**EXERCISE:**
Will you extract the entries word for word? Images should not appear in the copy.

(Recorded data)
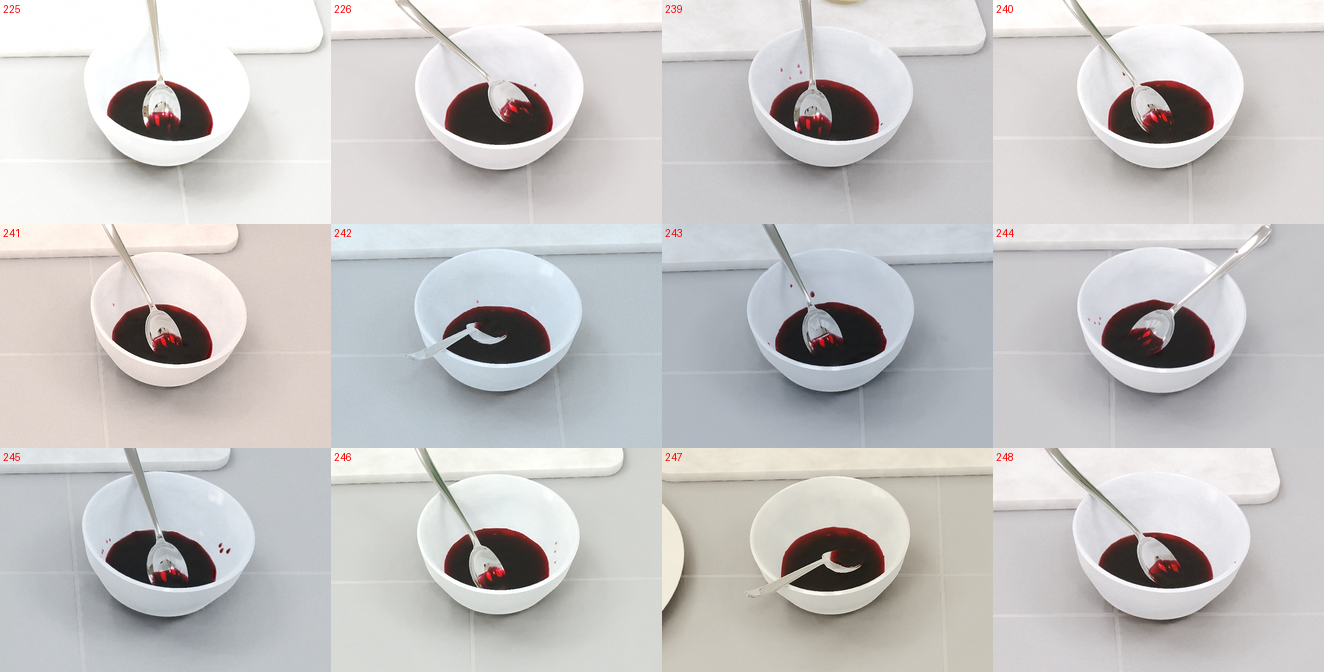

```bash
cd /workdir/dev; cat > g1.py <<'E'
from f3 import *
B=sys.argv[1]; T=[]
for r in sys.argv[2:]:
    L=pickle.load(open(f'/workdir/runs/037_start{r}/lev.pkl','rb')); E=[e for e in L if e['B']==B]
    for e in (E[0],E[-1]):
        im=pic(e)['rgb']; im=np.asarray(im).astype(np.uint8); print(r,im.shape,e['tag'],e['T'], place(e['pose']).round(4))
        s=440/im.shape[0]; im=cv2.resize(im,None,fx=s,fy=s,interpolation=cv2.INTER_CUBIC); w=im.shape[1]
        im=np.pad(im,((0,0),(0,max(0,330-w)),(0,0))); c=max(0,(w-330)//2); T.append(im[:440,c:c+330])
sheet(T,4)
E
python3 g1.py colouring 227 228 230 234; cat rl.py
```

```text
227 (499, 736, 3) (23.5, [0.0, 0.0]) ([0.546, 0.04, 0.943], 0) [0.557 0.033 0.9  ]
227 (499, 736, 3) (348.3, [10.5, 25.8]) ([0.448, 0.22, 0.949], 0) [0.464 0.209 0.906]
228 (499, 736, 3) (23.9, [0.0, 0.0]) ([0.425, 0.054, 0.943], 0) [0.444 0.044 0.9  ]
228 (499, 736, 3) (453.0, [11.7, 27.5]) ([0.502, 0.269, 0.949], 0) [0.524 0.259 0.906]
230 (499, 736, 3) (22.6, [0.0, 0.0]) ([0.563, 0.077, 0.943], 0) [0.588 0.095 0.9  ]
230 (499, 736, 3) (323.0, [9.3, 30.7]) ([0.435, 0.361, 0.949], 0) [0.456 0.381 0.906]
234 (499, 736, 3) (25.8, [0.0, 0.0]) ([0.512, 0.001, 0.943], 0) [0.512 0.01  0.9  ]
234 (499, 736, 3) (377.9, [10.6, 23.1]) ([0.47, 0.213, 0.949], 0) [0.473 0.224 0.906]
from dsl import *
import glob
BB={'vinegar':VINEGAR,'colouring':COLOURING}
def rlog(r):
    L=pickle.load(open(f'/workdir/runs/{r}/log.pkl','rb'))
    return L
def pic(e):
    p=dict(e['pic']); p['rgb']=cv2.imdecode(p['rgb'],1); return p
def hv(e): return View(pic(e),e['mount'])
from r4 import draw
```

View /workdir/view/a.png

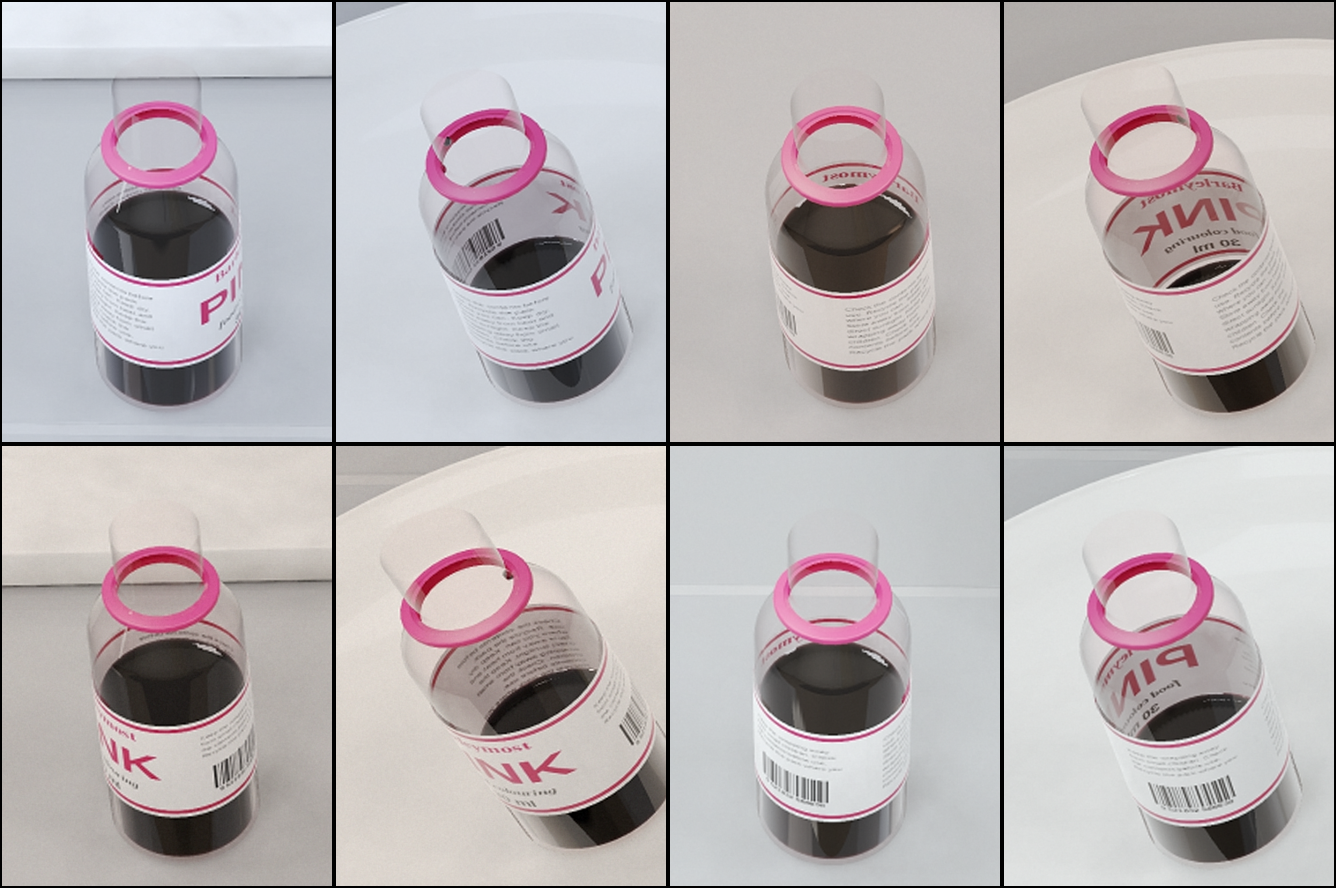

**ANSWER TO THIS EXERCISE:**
```bash
cd /workdir/dev; cat > g1.py <<'E'
from f3 import *
B=sys.argv[1]; T=[]
for r in sys.argv[2:]:
    L=pickle.load(open(f'/workdir/runs/037_start{r}/lev.pkl','rb')); E=[e for e in L if e['B']==B]
    for e in (E[0],E[-1]):
        im=pic(e)['rgb']; im=np.asarray(im).astype(np.uint8); print(r,im.shape,e['tag'],e['T'], place(e['pose']).round(4))
        s=440/im.shape[0]; im=cv2.resize(im,None,fx=s,fy=s,interpolation=cv2.INTER_CUBIC); w=im.shape[1]
        im=np.pad(im,((0,0),(0,max(0,330-w)),(0,0))); c=max(0,(w-330)//2); T.append(im[:440,c:c+330])
sheet(T,4)
E
python3 g1.py colouring 227 228 230 234; cat rl.py
```

```text
227 (499, 736, 3) (23.5, [0.0, 0.0]) ([0.546, 0.04, 0.943], 0) [0.557 0.033 0.9  ]
227 (499, 736, 3) (348.3, [10.5, 25.8]) ([0.448, 0.22, 0.949], 0) [0.464 0.209 0.906]
228 (499, 736, 3) (23.9, [0.0, 0.0]) ([0.425, 0.054, 0.943], 0) [0.444 0.044 0.9  ]
228 (499, 736, 3) (453.0, [11.7, 27.5]) ([0.502, 0.269, 0.949], 0) [0.524 0.259 0.906]
230 (499, 736, 3) (22.6, [0.0, 0.0]) ([0.563, 0.077, 0.943], 0) [0.588 0.095 0.9  ]
230 (499, 736, 3) (323.0, [9.3, 30.7]) ([0.435, 0.361, 0.949], 0) [0.456 0.381 0.906]
234 (499, 736, 3) (25.8, [0.0, 0.0]) ([0.512, 0.001, 0.943], 0) [0.512 0.01  0.9  ]
234 (499, 736, 3) (377.9, [10.6, 23.1]) ([0.47, 0.213, 0.949], 0) [0.473 0.224 0.906]
from dsl import *
import glob
BB={'vinegar':VINEGAR,'colouring':COLOURING}
def rlog(r):
    L=pickle.load(open(f'/workdir/runs/{r}/log.pkl','rb'))
    return L
def pic(e):
    p=dict(e['pic']); p['rgb']=cv2.imdecode(p['rgb'],1); return p
def hv(e): return View(pic(e),e['mount'])
from r4 import draw
```

View /workdir/view/a.png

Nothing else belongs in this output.